Cosa Dovresti Sapere
- Crittografia: lo scambio di chiavi RSA e Diffie-Hellman si basano entrambi sull'elevazione a potenza modulare con numeri primi molto grandi — cifrare un messaggio significa, in sostanza, calcolare aᵇ mod n dove a, b e n hanno ciascuno centinaia di cifre.
- Funzioni hash: la maggior parte degli schemi di hashing riduce un input di dimensione arbitraria a un "contenitore" di dimensione fissa tramite un'operazione di modulo, motivo per cui il mod ricorre ovunque nelle tabelle hash, nei checksum e nella logica di bilanciamento del carico.
- Calendari e orologi: il calcolo del giorno della settimana, le conversioni tra formato 12/24 ore e i cicli del calendario sono tutti aritmetica modulare camuffata — il soprannome "aritmetica dell'orologio" deriva esattamente da qui.
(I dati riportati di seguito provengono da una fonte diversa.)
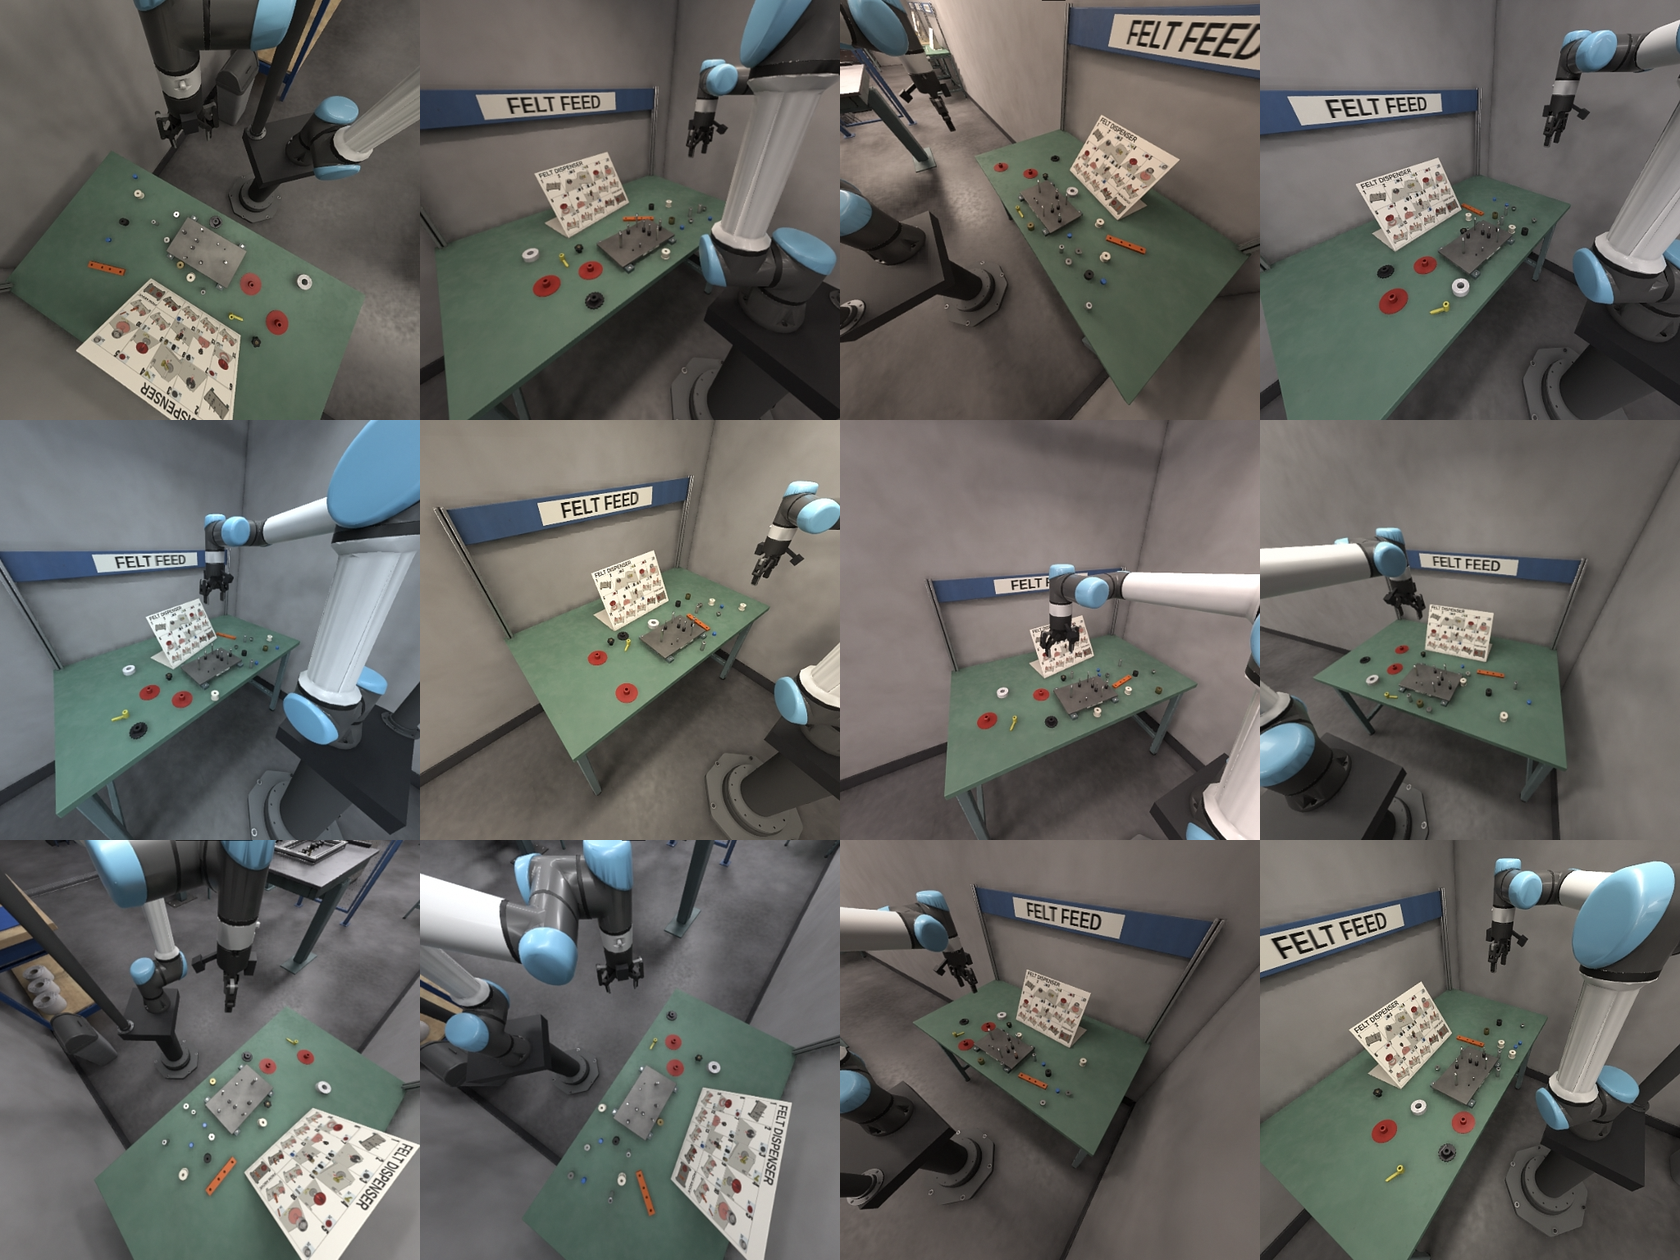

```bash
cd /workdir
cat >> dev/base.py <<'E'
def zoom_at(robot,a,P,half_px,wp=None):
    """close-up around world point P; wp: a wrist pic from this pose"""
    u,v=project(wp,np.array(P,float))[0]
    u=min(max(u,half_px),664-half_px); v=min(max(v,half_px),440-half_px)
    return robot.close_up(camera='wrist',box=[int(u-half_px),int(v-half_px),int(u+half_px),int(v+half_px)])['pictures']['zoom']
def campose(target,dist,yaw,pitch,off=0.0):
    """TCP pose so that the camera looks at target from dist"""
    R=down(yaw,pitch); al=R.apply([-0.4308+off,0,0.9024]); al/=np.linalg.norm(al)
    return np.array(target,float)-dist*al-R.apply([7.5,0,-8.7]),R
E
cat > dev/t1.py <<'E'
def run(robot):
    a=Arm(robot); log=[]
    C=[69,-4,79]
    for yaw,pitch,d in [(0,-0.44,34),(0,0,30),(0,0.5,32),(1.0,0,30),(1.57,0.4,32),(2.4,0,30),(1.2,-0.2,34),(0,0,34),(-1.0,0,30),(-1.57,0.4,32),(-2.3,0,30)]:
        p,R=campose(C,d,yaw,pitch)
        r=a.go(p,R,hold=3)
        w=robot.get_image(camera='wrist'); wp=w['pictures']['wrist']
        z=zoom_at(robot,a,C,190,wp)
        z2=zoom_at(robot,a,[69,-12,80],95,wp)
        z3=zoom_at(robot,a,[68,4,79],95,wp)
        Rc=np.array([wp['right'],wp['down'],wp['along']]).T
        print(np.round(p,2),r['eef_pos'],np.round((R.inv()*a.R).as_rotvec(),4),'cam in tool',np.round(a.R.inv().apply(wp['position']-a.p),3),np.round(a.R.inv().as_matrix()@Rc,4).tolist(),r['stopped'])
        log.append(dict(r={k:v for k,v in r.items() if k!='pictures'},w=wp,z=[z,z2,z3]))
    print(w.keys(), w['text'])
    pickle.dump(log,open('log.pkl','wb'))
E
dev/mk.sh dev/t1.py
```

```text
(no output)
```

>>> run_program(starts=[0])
- Le convenzioni sul segno differiscono: la matematica definisce sempre a mod n come non negativo, ma molti linguaggi di programmazione (C, JavaScript, Java) restituiscono invece un resto con lo stesso segno di a, il che può creare problemi nel tradurre direttamente le formule in codice.
Domande Frequenti
Quanto vale −7 mod 3?
Questo strumento segue la convenzione matematica secondo cui il risultato è sempre non negativo: −7 mod 3 = 2 (poiché −7 = −3×3 + 2). Alcuni linguaggi di programmazione restituiscono invece −1, perché definiscono il resto con lo stesso segno del dividendo anziché sempre positivo.
Dove si usa aᵇ mod n nella vita reale?
È l'operazione centrale dello scambio di chiavi RSA e Diffie-Hellman: cifrare un messaggio o concordare un segreto condiviso significa essenzialmente calcolare un'enorme potenza modulare, spesso con numeri lunghi 2048 bit o più.
Perché l'esempio dell'orologio usa mod 24 e non mod 12?
Entrambi funzionano — un orologio a 12 ore si azzera a mod 12, uno a 24 ore a mod 24. Il modulo n è semplicemente la dimensione del ciclo che vi interessa; scegliete la convenzione dell'orologio che corrisponde al modo in cui state contando il tempo.
a mod n è la stessa cosa della divisione intera?
Sono due metà della stessa divisione. a ÷ n (divisione intera) fornisce il quoziente — quante volte n entra interamente in a — mentre a mod n fornisce ciò che resta. Insieme, quoziente × n + resto ricostruisce sempre a.
Perché l'elevazione a potenza per quadrati successivi è più veloce del calcolo diretto di aᵇ?
L'elevazione a potenza diretta moltiplica a per se stesso b−1 volte, e il valore intermedio esplode in dimensione ben prima che sia possibile ridurlo modulo n. L'elevazione a potenza per quadrati successivi riduce invece dopo ogni passo di elevazione al quadrato, così i numeri coinvolti non crescono mai oltre, all'incirca, la dimensione di n — trasformando un'operazione che richiederebbe più tempo dell'età dell'universo per dimensioni di chiave crittografiche in una che si conclude in millisecondi.